In his reply, will my noble friend include a word about whether the arrangements for blind or severely visually handicapped people will change as a result of this system and, if so, how they will be catered for?
My Lords, I thank the Minister for his explanation of the order and for not straying into too much technical jargon so that some of us, at least, were able to keep up.
We support the improvement in customer service delivery through self-service online channels. It is an approach which can be more convenient for customers and more efficient for the DWP. It is, indeed, a win-win situation.
As the equality impact assessment indicates—supported by research by the Joseph Rowntree Foundation—digital services can, in particular, assist disabled people to complete transactions and arrangements personally, thereby reducing reliance on others.
As the Explanatory Note makes clear, the order is enabling rather than mandatory. It asserts that those who do not wish or have the means to take on the new arrangements can continue to use the existing postal, face-to-face and telephony channels. However, it goes on to say that existing claimants will be “invited” to switch to the new service. New claimants will be able to access it via the Directgov website and will be encouraged to do so. As we have heard, the aim is for 80 per cent of all JSA claimant transactions to be done online by 2013. The obvious question to the Minister is: what practical safeguards will be available to prevent customers being encouraged to use the new arrangements when they are unfamiliar with the technology? This could clearly act as a deterrent to individuals claiming or sustaining a claim.

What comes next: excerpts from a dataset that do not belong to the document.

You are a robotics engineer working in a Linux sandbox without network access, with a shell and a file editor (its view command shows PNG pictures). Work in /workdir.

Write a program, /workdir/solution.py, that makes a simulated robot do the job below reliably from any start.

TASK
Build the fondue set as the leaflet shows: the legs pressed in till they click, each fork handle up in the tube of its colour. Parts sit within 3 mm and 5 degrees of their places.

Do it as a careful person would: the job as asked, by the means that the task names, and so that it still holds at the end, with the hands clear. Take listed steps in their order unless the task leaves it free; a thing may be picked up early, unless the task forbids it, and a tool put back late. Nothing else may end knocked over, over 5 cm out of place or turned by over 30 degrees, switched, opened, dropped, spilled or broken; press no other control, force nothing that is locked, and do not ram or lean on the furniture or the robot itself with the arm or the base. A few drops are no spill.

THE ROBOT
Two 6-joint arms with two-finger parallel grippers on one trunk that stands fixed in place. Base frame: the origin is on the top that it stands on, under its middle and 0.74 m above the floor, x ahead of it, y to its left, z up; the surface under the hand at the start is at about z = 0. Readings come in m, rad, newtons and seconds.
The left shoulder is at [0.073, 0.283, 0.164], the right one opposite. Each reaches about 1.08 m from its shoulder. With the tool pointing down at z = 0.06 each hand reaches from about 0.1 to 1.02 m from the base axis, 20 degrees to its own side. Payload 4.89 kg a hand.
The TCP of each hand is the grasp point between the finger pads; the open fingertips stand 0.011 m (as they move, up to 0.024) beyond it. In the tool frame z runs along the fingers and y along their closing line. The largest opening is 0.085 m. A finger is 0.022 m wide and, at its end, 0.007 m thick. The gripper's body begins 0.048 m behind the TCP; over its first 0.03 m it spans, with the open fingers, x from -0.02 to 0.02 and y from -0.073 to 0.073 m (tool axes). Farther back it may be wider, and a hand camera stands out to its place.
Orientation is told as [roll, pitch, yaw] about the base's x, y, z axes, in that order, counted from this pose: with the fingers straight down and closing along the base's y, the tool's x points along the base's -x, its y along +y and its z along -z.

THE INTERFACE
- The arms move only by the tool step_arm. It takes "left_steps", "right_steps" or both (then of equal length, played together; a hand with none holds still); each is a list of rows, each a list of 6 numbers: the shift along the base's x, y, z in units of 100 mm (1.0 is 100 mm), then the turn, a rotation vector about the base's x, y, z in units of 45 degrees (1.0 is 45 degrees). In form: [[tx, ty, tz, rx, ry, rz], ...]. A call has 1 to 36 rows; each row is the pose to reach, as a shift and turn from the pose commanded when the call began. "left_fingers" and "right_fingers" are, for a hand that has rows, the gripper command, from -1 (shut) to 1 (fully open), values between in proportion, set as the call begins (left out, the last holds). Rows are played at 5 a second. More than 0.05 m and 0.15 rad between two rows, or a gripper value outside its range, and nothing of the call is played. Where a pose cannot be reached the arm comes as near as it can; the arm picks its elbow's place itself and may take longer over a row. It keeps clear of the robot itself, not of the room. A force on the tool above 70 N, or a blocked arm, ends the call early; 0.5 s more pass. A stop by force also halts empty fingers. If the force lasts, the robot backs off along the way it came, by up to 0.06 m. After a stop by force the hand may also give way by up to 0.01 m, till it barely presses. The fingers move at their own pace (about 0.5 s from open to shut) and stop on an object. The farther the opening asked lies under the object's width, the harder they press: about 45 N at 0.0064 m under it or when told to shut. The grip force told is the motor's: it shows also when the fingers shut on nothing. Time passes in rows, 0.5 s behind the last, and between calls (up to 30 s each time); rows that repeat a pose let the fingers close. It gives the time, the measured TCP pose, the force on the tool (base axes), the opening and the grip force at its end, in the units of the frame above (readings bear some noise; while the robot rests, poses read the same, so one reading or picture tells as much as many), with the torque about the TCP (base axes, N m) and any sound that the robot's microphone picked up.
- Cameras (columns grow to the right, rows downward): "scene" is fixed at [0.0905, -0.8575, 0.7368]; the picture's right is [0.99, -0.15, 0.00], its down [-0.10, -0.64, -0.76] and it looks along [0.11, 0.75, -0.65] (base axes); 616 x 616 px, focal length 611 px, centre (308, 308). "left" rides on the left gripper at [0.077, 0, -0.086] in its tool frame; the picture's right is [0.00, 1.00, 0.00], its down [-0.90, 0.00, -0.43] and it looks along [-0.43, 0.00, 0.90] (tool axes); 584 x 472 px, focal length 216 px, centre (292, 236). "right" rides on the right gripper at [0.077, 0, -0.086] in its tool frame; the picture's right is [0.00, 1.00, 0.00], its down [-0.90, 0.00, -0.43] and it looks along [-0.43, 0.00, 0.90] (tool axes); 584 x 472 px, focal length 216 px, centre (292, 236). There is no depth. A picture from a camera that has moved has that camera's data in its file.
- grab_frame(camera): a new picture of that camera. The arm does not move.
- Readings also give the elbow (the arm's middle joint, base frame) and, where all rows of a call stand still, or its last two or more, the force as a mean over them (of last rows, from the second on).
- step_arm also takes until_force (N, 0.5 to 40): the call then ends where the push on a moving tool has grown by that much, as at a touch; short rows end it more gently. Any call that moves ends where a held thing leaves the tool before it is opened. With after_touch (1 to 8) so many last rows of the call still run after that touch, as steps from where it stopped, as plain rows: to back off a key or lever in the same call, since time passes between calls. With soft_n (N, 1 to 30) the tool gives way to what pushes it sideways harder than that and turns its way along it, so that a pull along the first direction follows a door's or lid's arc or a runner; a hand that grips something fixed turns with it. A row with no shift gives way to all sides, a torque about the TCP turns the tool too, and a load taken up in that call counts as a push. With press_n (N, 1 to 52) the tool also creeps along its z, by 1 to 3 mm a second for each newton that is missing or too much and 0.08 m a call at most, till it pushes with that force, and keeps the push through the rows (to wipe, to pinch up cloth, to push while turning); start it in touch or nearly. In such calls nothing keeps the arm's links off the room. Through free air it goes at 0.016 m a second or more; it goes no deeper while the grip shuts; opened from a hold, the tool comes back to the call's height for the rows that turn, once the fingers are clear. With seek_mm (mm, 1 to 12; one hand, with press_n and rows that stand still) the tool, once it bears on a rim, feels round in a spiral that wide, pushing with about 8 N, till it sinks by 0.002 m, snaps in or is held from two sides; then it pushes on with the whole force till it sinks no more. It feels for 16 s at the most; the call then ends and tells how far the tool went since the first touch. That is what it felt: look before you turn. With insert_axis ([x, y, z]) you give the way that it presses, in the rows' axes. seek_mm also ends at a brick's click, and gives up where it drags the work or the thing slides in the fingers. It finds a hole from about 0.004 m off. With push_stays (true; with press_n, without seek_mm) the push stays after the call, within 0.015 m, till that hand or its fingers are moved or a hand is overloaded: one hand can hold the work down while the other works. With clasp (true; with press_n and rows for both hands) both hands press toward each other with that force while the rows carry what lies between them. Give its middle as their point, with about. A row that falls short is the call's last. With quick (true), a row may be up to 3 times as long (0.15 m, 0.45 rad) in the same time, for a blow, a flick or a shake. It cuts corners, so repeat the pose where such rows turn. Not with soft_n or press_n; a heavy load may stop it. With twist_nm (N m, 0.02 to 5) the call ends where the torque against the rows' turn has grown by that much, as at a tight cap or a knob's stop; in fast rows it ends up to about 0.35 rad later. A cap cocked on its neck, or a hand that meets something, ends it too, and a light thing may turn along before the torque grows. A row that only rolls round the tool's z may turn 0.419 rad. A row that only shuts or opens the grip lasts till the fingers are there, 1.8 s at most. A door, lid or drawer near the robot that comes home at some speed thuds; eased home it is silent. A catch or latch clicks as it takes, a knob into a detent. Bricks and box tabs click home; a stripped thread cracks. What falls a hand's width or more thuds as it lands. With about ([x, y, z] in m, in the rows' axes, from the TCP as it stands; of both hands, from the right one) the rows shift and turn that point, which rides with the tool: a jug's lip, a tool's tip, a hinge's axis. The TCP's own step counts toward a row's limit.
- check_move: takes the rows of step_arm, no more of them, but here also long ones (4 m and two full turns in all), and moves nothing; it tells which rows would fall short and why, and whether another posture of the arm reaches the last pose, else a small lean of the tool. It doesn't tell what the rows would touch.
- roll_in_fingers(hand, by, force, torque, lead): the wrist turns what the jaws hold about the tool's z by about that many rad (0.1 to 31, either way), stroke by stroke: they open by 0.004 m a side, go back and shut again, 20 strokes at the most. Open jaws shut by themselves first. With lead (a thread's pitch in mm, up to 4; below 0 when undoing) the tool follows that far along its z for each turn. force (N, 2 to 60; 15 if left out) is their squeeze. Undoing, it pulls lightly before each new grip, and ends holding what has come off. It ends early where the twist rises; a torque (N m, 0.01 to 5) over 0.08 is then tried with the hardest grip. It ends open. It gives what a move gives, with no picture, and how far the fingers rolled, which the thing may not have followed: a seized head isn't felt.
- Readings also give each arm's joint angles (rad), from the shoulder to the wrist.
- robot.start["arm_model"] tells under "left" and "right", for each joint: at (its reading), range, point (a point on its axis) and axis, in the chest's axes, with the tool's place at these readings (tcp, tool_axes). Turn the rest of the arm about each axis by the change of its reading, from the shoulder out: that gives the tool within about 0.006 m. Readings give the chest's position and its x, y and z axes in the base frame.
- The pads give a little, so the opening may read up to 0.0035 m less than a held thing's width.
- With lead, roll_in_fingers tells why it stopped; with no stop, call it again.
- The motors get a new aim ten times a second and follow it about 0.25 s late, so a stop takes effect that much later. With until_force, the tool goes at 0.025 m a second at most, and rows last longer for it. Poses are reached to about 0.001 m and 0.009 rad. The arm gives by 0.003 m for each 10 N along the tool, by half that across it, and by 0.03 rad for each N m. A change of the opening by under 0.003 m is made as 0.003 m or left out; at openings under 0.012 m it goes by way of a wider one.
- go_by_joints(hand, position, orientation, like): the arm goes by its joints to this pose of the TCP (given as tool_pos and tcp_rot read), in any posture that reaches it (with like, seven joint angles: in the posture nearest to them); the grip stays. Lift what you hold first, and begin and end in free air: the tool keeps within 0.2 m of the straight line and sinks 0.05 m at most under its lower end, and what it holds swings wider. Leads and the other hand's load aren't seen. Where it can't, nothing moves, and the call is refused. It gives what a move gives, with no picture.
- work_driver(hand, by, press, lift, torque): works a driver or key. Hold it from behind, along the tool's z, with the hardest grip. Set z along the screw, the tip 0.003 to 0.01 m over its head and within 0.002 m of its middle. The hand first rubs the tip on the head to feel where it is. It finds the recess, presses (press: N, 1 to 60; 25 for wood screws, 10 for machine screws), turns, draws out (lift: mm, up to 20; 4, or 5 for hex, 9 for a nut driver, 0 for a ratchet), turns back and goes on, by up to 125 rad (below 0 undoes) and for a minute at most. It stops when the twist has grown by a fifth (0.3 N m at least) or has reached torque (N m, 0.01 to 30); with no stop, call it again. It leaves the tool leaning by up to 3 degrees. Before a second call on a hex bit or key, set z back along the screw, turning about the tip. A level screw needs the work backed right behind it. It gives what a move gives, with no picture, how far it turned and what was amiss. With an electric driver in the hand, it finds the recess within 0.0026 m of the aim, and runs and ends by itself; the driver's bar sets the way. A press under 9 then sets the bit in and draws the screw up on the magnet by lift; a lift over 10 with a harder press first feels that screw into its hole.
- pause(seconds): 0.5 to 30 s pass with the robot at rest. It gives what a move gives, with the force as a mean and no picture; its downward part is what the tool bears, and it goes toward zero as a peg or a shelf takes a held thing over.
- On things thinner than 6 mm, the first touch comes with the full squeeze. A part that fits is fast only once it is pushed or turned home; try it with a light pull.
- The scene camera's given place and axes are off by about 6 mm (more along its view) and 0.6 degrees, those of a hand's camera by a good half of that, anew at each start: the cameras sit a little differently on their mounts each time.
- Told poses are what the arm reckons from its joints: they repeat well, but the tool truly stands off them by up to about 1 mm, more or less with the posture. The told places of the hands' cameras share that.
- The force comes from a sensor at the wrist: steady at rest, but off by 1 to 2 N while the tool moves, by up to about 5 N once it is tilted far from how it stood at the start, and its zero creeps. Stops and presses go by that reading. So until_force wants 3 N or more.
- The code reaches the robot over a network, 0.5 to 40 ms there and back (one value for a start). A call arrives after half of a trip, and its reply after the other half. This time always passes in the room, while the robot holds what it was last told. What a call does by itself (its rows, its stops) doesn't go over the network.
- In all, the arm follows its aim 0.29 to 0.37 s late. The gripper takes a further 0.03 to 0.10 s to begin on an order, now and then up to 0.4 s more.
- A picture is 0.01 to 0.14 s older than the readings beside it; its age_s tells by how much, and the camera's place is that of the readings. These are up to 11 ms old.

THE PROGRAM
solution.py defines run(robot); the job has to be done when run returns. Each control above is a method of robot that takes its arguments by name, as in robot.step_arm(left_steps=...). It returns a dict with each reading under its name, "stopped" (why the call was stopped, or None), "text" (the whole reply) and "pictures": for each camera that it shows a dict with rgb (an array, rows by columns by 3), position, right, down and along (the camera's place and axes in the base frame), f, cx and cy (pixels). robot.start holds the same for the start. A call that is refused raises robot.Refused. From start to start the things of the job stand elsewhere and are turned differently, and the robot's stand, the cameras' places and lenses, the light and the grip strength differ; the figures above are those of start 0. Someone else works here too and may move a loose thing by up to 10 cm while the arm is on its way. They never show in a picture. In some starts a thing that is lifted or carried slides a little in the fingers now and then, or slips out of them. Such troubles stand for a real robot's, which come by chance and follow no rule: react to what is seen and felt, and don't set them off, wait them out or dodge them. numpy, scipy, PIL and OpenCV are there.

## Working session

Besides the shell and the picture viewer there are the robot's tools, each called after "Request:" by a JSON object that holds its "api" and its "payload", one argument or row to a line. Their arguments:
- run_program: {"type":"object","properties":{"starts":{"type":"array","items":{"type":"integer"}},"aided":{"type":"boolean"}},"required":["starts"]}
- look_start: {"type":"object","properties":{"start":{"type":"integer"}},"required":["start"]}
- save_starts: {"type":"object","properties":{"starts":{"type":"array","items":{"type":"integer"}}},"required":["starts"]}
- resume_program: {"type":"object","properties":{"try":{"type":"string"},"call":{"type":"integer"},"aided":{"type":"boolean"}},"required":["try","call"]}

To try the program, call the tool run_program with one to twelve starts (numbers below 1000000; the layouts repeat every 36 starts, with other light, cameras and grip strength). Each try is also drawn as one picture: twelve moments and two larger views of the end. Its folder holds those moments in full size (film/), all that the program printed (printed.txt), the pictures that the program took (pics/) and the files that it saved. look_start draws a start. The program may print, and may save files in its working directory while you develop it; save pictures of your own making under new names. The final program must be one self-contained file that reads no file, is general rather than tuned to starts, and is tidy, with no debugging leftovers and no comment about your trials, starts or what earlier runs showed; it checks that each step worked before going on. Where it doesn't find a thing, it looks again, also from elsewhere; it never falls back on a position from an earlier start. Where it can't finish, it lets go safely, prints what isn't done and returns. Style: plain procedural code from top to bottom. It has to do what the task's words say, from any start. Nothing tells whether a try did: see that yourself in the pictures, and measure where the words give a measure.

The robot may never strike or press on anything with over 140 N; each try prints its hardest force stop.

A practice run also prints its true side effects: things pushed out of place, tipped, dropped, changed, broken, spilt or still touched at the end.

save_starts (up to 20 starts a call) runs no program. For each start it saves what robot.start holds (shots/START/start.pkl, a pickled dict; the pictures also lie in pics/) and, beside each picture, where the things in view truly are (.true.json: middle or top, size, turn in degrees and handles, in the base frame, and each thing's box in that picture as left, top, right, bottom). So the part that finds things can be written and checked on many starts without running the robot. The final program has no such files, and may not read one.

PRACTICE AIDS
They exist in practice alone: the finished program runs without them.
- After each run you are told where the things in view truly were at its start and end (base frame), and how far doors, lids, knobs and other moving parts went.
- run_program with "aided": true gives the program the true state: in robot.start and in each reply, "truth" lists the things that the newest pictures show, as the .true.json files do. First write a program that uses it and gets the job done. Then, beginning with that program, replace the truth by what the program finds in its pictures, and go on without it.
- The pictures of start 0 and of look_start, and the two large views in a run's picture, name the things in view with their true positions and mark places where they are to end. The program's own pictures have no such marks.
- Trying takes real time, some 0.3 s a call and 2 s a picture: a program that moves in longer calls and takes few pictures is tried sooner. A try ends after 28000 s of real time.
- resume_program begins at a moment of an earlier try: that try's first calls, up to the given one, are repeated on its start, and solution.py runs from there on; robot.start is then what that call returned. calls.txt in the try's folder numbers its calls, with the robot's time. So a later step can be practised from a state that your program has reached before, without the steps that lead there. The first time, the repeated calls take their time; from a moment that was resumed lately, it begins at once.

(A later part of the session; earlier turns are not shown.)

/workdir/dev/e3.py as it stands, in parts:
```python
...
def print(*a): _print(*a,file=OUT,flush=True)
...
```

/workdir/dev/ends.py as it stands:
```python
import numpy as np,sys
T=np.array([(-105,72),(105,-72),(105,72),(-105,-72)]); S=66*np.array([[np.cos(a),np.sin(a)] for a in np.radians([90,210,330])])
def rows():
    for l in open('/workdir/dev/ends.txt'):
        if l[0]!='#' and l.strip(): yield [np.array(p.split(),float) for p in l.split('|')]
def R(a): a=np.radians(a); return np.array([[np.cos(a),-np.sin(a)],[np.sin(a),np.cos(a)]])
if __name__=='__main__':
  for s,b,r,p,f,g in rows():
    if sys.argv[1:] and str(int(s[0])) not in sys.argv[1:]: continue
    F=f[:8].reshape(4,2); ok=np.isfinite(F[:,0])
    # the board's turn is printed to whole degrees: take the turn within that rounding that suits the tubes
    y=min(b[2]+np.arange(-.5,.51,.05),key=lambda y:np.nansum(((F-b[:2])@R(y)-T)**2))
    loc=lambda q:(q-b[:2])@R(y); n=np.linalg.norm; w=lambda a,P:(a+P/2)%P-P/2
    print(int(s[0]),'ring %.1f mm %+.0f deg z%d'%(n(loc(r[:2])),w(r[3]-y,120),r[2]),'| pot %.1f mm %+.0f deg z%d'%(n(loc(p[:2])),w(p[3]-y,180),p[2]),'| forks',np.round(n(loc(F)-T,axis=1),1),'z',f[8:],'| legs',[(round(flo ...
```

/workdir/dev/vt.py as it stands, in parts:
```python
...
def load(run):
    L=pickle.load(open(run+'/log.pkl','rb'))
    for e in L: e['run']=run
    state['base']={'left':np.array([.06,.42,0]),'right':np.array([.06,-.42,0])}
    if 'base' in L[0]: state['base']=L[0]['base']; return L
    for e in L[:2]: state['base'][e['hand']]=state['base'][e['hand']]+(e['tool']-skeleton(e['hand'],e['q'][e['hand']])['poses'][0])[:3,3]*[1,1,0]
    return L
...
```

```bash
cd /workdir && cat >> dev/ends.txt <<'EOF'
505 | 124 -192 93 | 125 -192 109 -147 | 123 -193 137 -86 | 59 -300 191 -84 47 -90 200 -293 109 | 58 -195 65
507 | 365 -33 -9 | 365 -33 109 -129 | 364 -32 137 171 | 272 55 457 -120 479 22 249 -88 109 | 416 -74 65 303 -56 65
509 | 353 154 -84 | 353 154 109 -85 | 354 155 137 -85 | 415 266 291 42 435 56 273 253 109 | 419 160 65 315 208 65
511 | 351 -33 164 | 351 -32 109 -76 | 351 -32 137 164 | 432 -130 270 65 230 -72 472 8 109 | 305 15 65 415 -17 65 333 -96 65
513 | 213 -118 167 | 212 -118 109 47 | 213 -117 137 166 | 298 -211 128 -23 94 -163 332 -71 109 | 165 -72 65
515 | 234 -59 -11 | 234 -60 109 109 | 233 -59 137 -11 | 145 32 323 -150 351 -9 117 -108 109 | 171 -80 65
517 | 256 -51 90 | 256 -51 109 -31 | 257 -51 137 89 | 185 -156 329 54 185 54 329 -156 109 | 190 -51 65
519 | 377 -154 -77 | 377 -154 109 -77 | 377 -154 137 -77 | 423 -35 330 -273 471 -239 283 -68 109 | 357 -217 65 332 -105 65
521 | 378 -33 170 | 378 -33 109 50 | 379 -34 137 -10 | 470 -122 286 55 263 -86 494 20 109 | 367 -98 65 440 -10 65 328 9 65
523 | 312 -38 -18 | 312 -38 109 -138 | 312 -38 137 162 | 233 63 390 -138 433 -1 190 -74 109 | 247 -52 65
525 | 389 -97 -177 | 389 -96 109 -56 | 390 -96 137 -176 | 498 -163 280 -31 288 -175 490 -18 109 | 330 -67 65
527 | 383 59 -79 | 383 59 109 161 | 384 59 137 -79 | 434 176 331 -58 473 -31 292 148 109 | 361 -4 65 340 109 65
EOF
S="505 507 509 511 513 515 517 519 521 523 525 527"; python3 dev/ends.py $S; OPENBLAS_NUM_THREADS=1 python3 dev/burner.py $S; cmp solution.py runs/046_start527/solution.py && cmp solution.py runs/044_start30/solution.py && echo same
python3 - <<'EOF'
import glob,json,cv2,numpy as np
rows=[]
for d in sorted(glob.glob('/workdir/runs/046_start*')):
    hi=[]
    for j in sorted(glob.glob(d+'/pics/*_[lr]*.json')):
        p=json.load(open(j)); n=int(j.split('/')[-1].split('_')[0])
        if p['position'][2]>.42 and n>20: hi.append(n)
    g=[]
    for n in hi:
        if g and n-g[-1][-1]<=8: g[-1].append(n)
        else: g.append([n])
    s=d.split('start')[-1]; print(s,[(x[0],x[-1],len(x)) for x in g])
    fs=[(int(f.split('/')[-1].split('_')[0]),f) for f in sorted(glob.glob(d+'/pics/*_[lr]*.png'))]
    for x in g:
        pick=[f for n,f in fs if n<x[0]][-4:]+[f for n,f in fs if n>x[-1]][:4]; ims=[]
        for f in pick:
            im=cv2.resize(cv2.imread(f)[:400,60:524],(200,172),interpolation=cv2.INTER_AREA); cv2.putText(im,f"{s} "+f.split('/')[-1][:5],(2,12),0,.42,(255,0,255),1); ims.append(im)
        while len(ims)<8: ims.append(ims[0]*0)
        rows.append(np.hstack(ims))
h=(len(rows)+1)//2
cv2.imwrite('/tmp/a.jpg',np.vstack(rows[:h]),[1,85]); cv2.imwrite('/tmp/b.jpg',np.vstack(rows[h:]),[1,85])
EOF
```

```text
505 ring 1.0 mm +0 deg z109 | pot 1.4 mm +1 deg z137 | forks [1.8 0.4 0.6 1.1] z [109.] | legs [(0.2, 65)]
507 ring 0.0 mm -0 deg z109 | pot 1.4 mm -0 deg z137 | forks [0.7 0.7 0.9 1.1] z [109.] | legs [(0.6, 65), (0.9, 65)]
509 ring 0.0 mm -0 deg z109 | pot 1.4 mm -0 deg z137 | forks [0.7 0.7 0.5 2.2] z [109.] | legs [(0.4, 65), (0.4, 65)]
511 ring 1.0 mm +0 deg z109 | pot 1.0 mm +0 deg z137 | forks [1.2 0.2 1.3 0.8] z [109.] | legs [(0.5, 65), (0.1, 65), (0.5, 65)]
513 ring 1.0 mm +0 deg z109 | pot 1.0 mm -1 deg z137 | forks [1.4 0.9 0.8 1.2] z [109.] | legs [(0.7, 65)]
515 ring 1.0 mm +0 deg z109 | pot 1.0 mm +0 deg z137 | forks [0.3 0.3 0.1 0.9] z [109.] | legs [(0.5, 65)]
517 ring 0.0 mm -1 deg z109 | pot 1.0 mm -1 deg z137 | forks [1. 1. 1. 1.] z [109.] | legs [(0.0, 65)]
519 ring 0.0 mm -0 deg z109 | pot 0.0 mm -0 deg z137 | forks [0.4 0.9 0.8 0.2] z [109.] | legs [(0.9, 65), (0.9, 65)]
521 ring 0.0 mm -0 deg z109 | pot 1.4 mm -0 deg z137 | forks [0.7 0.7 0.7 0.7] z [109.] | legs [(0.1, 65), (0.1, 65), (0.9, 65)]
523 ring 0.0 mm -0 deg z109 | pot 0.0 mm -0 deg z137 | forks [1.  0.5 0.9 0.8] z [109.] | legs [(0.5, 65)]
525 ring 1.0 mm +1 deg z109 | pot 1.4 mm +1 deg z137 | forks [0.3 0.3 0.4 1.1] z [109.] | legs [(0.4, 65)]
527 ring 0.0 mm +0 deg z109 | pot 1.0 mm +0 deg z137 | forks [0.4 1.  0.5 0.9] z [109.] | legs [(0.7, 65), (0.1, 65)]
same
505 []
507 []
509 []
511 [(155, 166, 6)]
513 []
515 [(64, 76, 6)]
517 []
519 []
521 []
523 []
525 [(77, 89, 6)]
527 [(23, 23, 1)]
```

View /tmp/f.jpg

The equality impact assessment explains that all jobcentres will have a “digital champion”, whose role will be to act as ambassador for online services to improve customer confidence and the take-up of digital services. Particularly given the news reporting of job cuts at JCPs, can the Minister say how many jobcentres have a champion in place and what the plan is to complete this commitment? Can he also say something about special customer records and the capacity of the system to provide for appropriate levels of security for these particularly sensitive cases? How are these being catered for within the system?
There is—and has rightly been—strong emphasis on training for Jobcentre Plus staff, especially to be sensitive to customers who may have mental health conditions, fluctuating conditions or communication difficulties, which might be identified at various stages of the customer journey. Is the Minister satisfied that these opportunities are not diminished by the use of online services? Will system failures automatically be factored into compliance failure decisions to prevent people being chased—or potentially sanctioned—simply because the system has gone down?
With those few brief questions, we are happy to support this order.